Доев, я поставил тарелку в раковину со всей остальной посудой. Посмотрел на все грязные тарелки и стаканы и подумал, как мне все это придется мыть, – скорее бы уже Тетя Мэй написала про билеты. Затем постоял и подумал о том, как она взяла и уехала, а не позаботилась о том, как я Маму стану везти на поезде, и еще подумал, как же я буду уезжать из нашей долины. Покинуть ее я собирался впервые, но Тетя Мэй так и не рассказала мне, как поступить со всем, что оставалось у нас в доме, а еще ведь нужно сделать много всякого, прежде чем просто взять и съехать отсюда, а я не знал, куда написать ей письмо о том, что мне нужно. Поднял голову и посмотрел на засаленную лампочку на шнуре. Похоже, она никогда не перегорала, но включали-то мы ее постоянно. Вообще не помню, что видел, чтобы ее кто-то менял. И еще я подумал о том, что остался по-настоящему с Мамой один, как эта вот лампочка, висящая на шнуре, с которого ей никак не спрыгнуть.
Когда я вышел в коридор, ветер дернул и распахнул переднюю дверь, и снова ею хлопнул. Мимо меня обратно в кухню пронесся холодный сквозняк. Нужно щеколду на двери задвинуть, чтоб ее на ночь запереть, потому что раз новые дома понастроили, на горках теперь еще люди есть, и я подошел и попробовал ее зацепить, но там винтик разболтался или еще что-то, и задвижка не работала, поэтому я просто понадеялся, что ветер больше внутрь не ворвется.
Вся лестница у нас так стерлась, что нужно ставить ногу туда же, куда их ставили все прочие, когда поднимались. На каждой ступеньке было два таких места, оба – по краям, где дерево где-то на дюйм ниже, чем посередине и в самом конце ступеньки. Иногда, чтобы выделиться, я шагал прямо посередке, где вообще никто не ходил. И сейчас так пошел. По самой середине, где дерево казалось новым. До верхней площадки там шестнадцать ступеней. Поднимаясь, я их считал. Тринадцать. Четырнадцать. Интересно, что я стану делать дома, пока буду ждать письма от Тети Мэй. Поговорить мне тут не с кем, а я вообще не читал книг, хоть Мистер Фарни и утверждал, что людям нужно этому научиться, чтоб стать смышленее, и у них тогда что-нибудь хорошее будет на тот случай, если им одиноко и они не знают, как с собой поступить. Пятнадцать. На ступеньке, прямо лужицей в протертой ямке сбоку лежало что-то влажное. В потемках я не слишком хорошо различал, но из кухни сюда дотягивалось немного света, и я понял, что это не вода. Слишком темное и густое. И на верхней ступеньке его немного было, поэтому я сунул в него руку и потер между пальцами, но не понял, что это. В сумраке оно выглядело каким-то бурым.
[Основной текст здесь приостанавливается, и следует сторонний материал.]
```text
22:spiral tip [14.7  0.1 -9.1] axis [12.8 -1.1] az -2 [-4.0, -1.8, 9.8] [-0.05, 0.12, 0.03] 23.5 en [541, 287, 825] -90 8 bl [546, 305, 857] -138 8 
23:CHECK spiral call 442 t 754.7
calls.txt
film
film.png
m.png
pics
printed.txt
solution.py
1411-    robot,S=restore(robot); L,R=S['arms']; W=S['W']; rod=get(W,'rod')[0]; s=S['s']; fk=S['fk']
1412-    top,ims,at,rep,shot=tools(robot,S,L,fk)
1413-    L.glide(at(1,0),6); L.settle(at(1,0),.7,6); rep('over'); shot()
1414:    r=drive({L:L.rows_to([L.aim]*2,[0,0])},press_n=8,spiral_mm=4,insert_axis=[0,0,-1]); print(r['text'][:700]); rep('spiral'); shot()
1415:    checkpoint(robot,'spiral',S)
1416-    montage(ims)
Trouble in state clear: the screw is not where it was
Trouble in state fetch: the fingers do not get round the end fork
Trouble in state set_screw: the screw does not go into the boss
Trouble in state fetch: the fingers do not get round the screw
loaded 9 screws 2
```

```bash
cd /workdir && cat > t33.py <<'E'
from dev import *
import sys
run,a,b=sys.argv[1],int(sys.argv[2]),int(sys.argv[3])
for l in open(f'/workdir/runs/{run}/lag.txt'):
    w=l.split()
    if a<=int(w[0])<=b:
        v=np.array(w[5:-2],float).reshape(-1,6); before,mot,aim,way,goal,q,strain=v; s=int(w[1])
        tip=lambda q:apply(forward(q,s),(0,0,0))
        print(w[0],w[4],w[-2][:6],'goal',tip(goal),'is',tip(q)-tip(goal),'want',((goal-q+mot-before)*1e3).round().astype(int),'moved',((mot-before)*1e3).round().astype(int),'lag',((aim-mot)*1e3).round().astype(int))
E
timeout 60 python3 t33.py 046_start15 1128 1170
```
Я поднялся на самый верх и двинулся по коридору, но споткнулся о что-то жесткое, как мне показалось через ботинок. Я остановился и попробовал рассмотреть, что там лежит, но в темноте уже ничего не мог разобрать, поэтому на ощупь я добрался до лампочки, которая была там у нас на стенке. Дернул за шнурок и оглянулся – и увидел такое, что мне показалось, оно не настоящее. В коридоре лежала Мама, а у нее изо рта текла кровь. Вытекла она на ступеньки, потому что пол так наклонялся, и вот ее-то я нащупал рукой. Я посмотрел на пальцы. Кровь въелась в трещинки и уже подсыхала там, где размазалась тонко. Я вытер руку о штаны и подошел туда, где лежала Мама. Страшно было даже посмотреть на нее. Я подумал, что она умерла, но присел и потрогал ее за руку – та была еще теплой, и я слышал, как громко она дышит. Кровь налипла ей в волосы и растеклась вокруг мелкой лужицей. Я положил руку ей на рот, чтоб больше не выливалось, но когда убрал руку немного погодя, все, что я удерживал, сразу вылилось и плеснуло волной ей на сторону лица и шею, и граница лужицы на полу расползлась еще шире.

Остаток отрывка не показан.